Lebanon protesters declare 'week of anger' amid ruling-class indifference

A preoccupation with the fallout from Lebanon's financial crisis caused protests to die down, but it now seems the ruling class are mistaken in thinking the uprising is over.
4 min read
14 January, 2020
Protesters are giving the ruling class 48 hours to form a new government [Getty]
The thick smoke of burning tires blanketed parts of Lebanon once again, as a second wave of mass anti-corruption protests appears to have erupted across the beleaguered country, exactly 90 days after the 17 October uprising began.

From north to the south, via the capital Beirut, fed-up Lebanese have declared a "Week of Anger" on Tuesday against their post-war ruling class, which shows no sign of interest in solving the political, economic and financial crises they are accused of inflicting during their three-decade administration of the country, following the end of the civil war in 1990.

Renewed activist momentum

Hundreds of protesters are reportedly blocking main roads and staging pickets outside government departments, banks, and money changers in Tripoli, Beirut, and Saida.

Activists on uprising-aligned social media pages are calling it a second wave and celebrating the renewed momentum of their protests, promising a "Week of Anger" against politicians that would include civil disobedience, targeted sit-ins, as well as street protests and road closures.

Local reports suggest the protesters are giving the ruling class 48-hours to form a new government, as the country plunges further into a confluence of a crises - sovereign debt, liquidity and economic - all compounded by deep political paralysis.

While protests in Lebanon have not stopped over the past several weeks, they had appeared to die down over the holidays, with numbers dropping sharply from the tens of thousands at the peak of the uprising, in October and November. 

The initial wave of protests succeeded in toppling the government of Saad Al-Hariri, throwing the country into yet another political vacuum all too familiar to Lebanon.
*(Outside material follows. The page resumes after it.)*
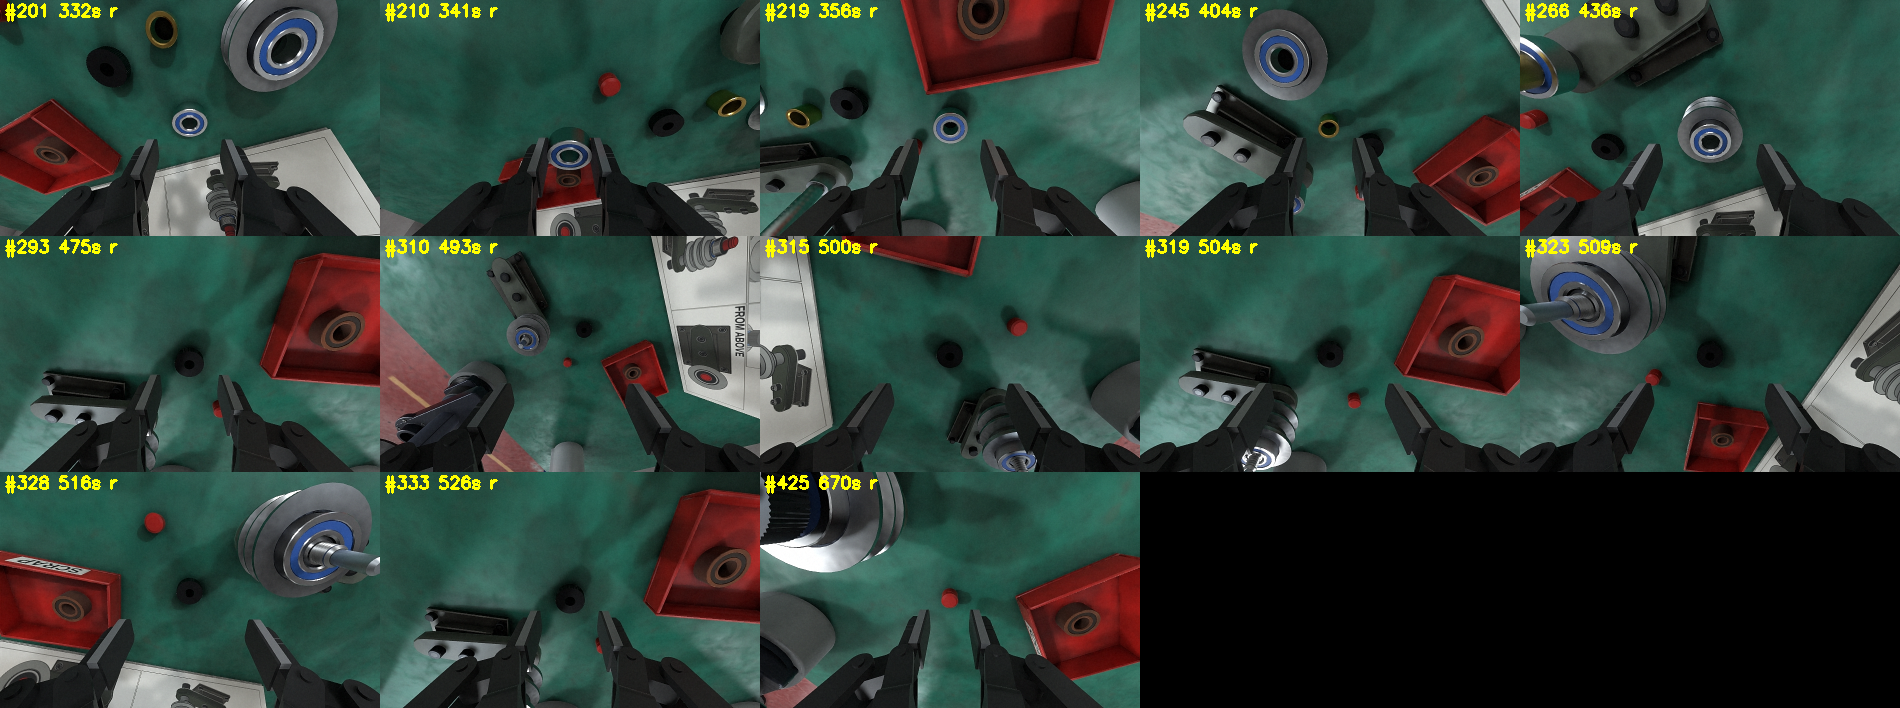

Hariri quickly took leave, "on holiday" to France, refusing to discharge his constitutional duties as caretaker prime minister. He is set to return to Beirut on Tuesday.

Ruling class remobillises

Since Hariri's departure, however, the protest movement has failed to force the other levers of power, led by Hezbollah-allied President Michel Aoun and Speaker Nabih Berri, to either step down or facilitate the formation of a specialist transitional government that would oversee urgent reforms and early elections, all key demands of the protest movement. 

On 19 December, Aoun and Berri brought in Hassan Diab, a relatively unknown academic, as prime minister designate, but his independent credentials were immediately rejected by the protest movement as a mere front for the same ruling class.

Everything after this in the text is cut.